Pre-competitive collaboration
Certainly one of the enabling aspects that has led healthcare to dominate in knowledge graphs is pre-competitive collaboration. Numerous the work of healthcare is grounded in natural sciences like biology and chemistry which are treated as a public good. Firms still compete on products, but most consider a big portion of their research “pre-competitive.” Organizations just like the Pistoia Alliance facilitate this collaboration by providing neutral forums to align on shared semantics and infrastructure (see data standards section below).
Public funding
Public funding has been essential to constructing healthcare’s knowledge infrastructure. Governments and public research institutions have invested heavily within the creation and maintenance of ontologies, controlled vocabularies, and large-scale observational data that no single company could afford constructing alone. Agencies corresponding to the National Institutes of Health (NIH) fund a lot of these assets as public goods, leaving healthcare with a wealthy, open knowledge base able to be connected and reasoned over using knowledge graphs.
Data standards
Healthcare also embraced open data standards early, ensuring shared knowledge could possibly be represented and reused across systems and vendors. Standards from the World Wide Web Consortium (W3C) made medical knowledge machine-readable and interoperable, allowing semantic models to be shared independently of any single system or vendor. By anchoring meaning in open standards relatively than proprietary schemas, healthcare enabled knowledge graphs to operate as shared, long-lived infrastructure relatively than isolated implementations. Standards ensured that meaning could survive system upgrades, vendor changes, and a long time of technological churn.
Conclusion
None of those aspects alone explains healthcare’s maturity; it’s their interaction over a long time—ontology shaping vocabularies, regulation enforcing evidence, funding sustaining shared infrastructure, and standards enabling reuse—that made knowledge graphs inevitable relatively than optional. Long before modern AI, healthcare invested in agreeing on what things mean and the way observations ought to be interpreted. In the ultimate a part of this series, we’ll explore why most other industries lack these conditions—and what they will realistically borrow from healthcare’s path.
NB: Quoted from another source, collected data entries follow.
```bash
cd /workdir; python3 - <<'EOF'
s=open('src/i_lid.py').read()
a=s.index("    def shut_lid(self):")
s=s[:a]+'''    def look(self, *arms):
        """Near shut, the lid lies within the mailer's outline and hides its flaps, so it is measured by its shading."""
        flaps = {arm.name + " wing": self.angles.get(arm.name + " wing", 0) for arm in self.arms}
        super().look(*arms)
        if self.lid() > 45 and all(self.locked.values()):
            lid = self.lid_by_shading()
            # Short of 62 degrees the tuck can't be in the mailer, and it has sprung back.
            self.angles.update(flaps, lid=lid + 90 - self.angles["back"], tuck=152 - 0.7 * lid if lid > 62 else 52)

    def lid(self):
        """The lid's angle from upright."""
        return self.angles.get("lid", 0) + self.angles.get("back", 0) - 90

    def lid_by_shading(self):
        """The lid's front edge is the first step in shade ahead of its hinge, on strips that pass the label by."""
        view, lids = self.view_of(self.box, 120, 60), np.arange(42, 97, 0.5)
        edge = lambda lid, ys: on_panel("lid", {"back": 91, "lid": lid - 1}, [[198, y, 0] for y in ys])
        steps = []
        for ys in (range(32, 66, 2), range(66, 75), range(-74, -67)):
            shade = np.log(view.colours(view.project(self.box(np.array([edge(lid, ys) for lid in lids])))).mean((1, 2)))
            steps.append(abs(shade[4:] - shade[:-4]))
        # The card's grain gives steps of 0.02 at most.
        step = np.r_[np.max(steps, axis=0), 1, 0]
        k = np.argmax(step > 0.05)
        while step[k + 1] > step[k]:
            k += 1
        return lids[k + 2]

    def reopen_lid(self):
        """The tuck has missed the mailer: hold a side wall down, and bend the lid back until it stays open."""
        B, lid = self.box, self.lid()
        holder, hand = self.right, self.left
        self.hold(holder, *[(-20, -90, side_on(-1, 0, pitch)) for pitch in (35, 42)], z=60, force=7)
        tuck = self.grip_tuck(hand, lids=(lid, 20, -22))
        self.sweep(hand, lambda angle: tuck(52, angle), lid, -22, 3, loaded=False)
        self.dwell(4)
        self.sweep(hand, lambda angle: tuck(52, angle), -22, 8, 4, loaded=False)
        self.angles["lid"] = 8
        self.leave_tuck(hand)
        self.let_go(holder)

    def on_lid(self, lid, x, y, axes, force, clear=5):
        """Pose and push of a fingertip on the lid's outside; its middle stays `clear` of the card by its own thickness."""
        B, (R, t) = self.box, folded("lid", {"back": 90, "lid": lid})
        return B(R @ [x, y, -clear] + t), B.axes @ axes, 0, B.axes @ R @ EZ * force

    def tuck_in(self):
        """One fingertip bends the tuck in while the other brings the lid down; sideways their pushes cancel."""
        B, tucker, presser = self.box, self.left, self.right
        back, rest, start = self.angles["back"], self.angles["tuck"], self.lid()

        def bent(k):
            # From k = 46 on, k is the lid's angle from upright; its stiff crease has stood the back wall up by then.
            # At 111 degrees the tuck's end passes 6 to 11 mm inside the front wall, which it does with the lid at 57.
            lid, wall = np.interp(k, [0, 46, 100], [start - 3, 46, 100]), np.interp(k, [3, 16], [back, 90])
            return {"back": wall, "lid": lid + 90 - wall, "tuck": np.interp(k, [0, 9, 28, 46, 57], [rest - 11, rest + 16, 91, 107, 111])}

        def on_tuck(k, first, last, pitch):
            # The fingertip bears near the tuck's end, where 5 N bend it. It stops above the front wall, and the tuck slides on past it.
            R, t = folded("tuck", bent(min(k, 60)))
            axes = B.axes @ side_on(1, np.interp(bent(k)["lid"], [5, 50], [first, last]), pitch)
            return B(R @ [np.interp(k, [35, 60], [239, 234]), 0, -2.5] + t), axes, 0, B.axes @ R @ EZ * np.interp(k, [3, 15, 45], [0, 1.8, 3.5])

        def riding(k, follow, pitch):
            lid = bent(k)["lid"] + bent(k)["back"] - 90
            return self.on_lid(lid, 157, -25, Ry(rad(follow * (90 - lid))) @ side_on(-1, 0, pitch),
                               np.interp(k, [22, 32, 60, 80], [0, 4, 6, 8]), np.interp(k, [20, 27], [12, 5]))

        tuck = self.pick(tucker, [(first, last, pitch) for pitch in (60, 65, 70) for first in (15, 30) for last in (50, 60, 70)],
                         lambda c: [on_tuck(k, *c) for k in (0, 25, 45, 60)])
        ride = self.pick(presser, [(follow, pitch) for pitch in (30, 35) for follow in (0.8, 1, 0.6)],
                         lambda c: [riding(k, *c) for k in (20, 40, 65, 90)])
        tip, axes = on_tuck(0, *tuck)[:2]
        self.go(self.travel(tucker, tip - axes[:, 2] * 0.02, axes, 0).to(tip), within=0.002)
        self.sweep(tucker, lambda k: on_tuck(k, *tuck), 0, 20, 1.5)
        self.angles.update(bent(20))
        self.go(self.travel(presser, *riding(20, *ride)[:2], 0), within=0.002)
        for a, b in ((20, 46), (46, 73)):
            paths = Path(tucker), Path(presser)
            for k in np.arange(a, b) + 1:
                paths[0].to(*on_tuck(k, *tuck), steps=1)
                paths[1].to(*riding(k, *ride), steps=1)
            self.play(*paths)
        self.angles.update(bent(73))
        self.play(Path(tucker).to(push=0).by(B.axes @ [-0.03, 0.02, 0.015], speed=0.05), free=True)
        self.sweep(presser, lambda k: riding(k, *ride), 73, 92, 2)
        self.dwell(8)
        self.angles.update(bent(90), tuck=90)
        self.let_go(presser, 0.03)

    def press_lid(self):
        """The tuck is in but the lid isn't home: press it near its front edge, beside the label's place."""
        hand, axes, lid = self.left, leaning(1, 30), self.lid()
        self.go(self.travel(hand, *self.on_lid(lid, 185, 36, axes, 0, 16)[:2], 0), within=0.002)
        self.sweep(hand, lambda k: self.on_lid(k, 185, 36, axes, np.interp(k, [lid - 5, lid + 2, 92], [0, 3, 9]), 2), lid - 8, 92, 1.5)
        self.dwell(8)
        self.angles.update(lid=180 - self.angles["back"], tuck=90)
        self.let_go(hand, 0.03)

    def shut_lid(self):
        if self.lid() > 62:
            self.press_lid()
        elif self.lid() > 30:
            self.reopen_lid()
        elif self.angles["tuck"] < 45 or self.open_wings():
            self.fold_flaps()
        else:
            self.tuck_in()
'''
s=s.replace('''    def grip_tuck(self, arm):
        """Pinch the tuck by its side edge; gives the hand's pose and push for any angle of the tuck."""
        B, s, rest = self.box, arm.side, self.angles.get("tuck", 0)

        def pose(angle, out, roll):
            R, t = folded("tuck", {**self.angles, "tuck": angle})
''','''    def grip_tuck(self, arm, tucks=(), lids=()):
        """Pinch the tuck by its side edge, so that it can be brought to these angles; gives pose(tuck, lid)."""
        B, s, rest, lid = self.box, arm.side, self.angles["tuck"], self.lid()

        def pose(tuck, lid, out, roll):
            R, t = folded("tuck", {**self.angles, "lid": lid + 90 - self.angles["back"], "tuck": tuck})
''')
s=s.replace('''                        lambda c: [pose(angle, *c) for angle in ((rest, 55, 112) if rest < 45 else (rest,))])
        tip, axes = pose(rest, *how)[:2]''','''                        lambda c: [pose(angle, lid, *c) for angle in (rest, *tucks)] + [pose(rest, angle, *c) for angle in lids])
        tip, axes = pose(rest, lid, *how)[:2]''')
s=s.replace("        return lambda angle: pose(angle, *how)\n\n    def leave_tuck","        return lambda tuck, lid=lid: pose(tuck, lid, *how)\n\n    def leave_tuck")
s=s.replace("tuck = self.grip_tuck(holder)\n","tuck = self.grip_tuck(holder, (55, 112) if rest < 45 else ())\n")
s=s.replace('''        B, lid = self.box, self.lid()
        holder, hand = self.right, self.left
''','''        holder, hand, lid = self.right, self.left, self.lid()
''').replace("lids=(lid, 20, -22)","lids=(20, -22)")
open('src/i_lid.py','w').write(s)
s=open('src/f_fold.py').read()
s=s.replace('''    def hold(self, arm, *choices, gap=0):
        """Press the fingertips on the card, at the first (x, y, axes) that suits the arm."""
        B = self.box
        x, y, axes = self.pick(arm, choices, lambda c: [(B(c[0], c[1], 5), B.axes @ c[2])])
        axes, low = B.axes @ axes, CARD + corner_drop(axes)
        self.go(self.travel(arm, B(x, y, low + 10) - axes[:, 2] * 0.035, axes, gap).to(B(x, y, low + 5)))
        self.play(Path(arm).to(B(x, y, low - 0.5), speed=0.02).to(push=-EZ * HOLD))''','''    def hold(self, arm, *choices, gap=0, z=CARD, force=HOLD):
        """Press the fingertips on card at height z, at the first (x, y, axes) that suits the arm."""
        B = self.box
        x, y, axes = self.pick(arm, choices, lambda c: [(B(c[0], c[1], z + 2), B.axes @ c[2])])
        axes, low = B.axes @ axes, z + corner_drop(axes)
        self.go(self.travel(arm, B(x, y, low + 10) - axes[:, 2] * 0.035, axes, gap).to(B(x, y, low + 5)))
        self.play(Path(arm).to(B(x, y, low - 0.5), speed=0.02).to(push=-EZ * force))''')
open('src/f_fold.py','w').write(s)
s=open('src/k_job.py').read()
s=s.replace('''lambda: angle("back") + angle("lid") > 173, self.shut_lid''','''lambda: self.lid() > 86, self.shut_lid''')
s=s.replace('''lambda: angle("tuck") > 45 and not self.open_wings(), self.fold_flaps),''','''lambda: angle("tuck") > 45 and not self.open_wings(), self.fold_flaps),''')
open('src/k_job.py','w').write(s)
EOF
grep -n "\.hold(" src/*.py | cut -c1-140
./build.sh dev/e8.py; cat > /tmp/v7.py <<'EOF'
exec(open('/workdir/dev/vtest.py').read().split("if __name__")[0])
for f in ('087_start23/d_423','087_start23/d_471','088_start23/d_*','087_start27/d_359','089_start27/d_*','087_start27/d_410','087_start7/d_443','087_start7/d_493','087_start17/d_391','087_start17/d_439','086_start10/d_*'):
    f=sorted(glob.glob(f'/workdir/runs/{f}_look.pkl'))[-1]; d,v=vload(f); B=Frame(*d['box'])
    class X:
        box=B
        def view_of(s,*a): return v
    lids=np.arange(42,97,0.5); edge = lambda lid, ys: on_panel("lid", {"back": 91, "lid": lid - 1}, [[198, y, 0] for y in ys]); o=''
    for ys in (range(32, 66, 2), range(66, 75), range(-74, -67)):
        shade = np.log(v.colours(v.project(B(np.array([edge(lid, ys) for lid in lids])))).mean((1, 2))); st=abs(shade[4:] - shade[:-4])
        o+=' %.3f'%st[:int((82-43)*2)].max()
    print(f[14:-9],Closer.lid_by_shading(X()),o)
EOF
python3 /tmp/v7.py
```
In regards to the creator: Steve Hedden is the Head of Product Management at TopQuadrant, where he leads the strategy for EDG, a platform for knowledge graph and metadata management. His work focuses on bridging enterprise data governance and AI through ontologies, taxonomies, and semantic technologies. Steve writes and speaks commonly about knowledge graphs, and the evolving role of semantics in AI systems.
Bibliography
Hager, Thomas. . Harry N. Abrams, 2019.
Isaacson, Walter. . Simon & Schuster, 2021.
Kirsch, Donald R., and Ogi Ogas. . Arcade, 2017.